Oak Hill Parkway officials update OHAN
July 12, 2017
OHAN treasurer Alan Watts pointed out that historical growth in traffic counts at US 290 and William Cannon (1995-2015) have been 2.17 percent annually. He thinks road officials’ 2015-2045 estimates are wrong.
by Ann Fowler
OAK HILL – Lynda Rife, public involvement consultant for Central Texas Regional Mobility Authority (CTRMA), told members of the Oak Hill Association of Neighborhoods (OHAN) that last year was spent doing the science portion of the Oak Hill Parkway, such as counting trees and performing archeological studies along the proposed roadway. She said the reports are almost complete.
Environmental impact studies are still underway. Rife said they would receive a Record of Decision (ROD) by next summer.
Also lending their expertise to the discussion were Enoch “Bubba” Needham, project director of Atkins’ central tolls group, Oscar Soliz of CTRMA and Rose Marie Klee of the Texas Department of Transportation.
Soliz said when and if the roadway passes the environmental hurdles, design of the chosen alternative can begin and is expected to take a year and a half. Construction will take at least 3.5 years.
Rife said roadway officials have made changes based on community feedback, such as improving access for businesses along SH 71 north of U.S. 290 West, as well as improving access to Old Bee Caves Road.
Rife said sound walls would be built if reasonable and feasible—so a single property owner bothered by noise will get no relief, but a group of homeowners might.
Carol Cespedes did not feel the loss of hundreds of trees in Oak Hill was worth the tradeoff. Klee said they have designed the corridor to save half the trees originally scheduled to have been removed. “We call them the Carol trees,” she said.
Rife added that revised traffic numbers made them widen the road to three lanes each way from the ‘Y’ to RM 1826.
OHAN treasurer Alan Watts disputed the need for these revised traffic figures, saying historical growth has been 2.17 percent annually. He said an abnormal growth of 4.64 percent in 2015 caused road officials to change to that percentage going forward. Watts did not believe that growth would continue.
Rife said they were required to use the Capital Area Metropolitan Planning Organization federal model for traffic counts.
A.J. Offermann of Zyle Road just wants traffic relief. She said they’ve been working on the project for years and she does believe the area will grow substantially in coming years. “We’re wasting money by waiting,” she said.
It is unclear how, if completed, the roadway would ultimately help with traffic. Although some signals may be bypassed, it appears that this new, larger roadway would simply get traffic to the MoPac rushhour logjam more quickly.

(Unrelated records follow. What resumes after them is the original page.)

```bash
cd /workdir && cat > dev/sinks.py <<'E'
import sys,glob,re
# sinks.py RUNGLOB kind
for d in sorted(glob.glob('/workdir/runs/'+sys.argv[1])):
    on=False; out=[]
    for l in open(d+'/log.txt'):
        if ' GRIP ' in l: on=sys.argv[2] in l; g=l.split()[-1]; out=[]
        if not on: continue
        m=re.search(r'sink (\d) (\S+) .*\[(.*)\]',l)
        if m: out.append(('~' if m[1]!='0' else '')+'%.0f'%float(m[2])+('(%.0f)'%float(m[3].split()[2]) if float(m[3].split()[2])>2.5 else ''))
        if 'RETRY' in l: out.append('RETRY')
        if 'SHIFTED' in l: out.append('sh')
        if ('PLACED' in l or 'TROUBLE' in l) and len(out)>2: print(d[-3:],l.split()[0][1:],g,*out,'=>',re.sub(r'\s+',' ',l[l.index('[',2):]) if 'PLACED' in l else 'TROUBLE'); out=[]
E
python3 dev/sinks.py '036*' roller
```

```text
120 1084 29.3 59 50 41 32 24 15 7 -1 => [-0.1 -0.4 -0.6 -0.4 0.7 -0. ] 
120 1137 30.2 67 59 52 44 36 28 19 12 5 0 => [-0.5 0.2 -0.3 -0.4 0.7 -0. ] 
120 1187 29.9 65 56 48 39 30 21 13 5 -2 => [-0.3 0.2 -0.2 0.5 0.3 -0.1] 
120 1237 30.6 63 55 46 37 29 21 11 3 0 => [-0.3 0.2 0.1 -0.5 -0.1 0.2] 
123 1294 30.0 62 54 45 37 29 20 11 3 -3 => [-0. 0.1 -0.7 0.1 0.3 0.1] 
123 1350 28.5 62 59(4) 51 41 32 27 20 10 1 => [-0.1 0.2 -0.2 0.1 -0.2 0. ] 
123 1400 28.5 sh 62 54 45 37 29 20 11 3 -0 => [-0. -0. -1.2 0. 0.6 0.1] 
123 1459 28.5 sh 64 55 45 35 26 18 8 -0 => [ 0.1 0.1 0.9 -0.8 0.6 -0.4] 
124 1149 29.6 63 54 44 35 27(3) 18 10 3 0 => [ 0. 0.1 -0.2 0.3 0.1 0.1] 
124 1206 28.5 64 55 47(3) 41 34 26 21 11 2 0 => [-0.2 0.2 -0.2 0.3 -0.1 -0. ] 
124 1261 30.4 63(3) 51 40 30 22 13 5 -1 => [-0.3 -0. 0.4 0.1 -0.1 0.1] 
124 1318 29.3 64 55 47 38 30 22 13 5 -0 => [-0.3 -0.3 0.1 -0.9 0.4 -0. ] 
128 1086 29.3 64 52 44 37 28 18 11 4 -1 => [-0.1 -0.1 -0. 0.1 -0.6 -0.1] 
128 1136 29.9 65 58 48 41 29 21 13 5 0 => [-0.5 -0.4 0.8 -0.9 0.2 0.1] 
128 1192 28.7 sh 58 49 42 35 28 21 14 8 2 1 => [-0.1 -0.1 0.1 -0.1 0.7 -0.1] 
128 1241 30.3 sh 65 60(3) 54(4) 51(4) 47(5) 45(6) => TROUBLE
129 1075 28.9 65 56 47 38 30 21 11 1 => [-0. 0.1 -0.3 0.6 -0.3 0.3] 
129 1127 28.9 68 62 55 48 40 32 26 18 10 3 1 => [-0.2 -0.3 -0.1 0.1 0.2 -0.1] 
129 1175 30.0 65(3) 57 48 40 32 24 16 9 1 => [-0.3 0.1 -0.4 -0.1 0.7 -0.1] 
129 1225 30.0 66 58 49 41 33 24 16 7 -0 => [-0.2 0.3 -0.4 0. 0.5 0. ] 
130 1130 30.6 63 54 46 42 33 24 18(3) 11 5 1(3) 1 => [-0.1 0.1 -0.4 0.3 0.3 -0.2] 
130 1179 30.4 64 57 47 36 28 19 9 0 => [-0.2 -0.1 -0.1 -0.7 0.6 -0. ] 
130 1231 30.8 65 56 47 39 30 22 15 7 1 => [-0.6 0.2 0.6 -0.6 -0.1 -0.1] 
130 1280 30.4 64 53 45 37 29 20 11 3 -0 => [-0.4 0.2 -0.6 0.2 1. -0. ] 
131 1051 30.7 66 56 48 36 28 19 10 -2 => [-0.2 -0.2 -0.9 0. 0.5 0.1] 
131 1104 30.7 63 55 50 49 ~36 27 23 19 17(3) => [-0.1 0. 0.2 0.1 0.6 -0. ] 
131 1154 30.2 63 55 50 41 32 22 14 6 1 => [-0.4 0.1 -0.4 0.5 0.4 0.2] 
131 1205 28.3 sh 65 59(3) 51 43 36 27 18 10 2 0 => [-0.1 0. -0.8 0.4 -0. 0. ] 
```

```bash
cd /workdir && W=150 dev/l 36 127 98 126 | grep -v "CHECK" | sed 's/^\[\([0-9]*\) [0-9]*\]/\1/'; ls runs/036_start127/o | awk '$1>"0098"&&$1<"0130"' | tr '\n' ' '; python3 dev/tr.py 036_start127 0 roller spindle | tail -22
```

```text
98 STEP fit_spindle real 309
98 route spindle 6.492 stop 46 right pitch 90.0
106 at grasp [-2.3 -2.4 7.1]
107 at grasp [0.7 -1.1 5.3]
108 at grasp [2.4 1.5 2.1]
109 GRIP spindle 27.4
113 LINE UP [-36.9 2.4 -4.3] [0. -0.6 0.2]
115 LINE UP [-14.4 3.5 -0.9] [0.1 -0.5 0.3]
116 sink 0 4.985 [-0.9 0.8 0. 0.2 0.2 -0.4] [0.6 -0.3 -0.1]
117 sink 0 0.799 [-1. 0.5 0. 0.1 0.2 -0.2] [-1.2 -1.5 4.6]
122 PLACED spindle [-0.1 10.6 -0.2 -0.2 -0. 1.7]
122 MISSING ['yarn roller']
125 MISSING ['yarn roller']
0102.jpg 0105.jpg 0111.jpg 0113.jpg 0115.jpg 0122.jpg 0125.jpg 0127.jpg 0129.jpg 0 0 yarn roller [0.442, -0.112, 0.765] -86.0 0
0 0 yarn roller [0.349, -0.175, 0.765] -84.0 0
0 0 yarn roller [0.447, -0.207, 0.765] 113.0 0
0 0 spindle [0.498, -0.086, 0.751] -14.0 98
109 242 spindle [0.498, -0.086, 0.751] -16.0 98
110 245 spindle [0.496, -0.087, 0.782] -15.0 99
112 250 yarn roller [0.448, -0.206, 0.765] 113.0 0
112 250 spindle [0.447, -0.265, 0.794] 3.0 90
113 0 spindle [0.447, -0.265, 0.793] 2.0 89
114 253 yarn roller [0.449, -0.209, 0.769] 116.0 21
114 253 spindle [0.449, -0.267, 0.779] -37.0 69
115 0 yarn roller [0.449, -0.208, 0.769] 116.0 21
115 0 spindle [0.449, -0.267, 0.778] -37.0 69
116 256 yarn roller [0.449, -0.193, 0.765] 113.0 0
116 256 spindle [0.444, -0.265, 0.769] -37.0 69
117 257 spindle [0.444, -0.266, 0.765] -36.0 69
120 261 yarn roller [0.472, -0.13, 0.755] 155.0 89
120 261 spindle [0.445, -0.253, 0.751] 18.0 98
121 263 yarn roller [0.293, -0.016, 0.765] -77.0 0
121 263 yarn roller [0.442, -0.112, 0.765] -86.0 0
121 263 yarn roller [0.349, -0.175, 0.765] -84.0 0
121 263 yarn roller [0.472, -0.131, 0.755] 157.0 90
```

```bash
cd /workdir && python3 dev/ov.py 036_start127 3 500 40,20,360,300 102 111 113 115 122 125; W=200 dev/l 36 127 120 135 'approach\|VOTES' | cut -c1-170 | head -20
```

Sometimes signals are not a bad idea. In California, many onramps are signalized to control traffic accessing major highways. According to officials, “By regulating the flow of traffic entering the freeways during peak traffic hours, the overall flow of traffic on the freeways is smoother. The regulated flow means we can accommodate more vehicles per hour on the freeways, shorten commute times, and provide a higher degree of safety.”
There does not appear to be a plan to fix the northbound MoPac bottleneck that starts near Loop 360.
The question of whether the Oak Hill Parkway would be tolled is still up in the air. Watts said he talked with a county commissioner recently who said tolling the road seemed less likely.
In a 2014 finance workshop, a funding simulation exercise was based on an estimate of $650 million. They estimated that 70 percent of people using the tollway would live outside of Oak Hill. If the toll is $2, the estimate is that $159 million would come from drivers who live in Oak Hill. The $650 price tag can be reached with $73 million from State Category 2 funding, $47 million in federal Transportation Infrastructure Finance and Innovation Act (TIFIA) funding, and the remaining $371 million from drivers outside of Oak Hill.
Because the roadway has not passed the environmental hurdles yet, the CAMPO 2040 Plan does not mention the Oak Hill Parkway as a planned roadway, only as a possibility: “CTRMA is currently investigating projects on MoPac south of the river, US 183N, US 183 between US 290 and SH 71E (Bergstrom Expressway), the intersection of US 290 and SH 71 (Oak Hill Parkway), and SH 45SW.”
It is unclear how much higher the price tag will be by the time construction begins—if it does.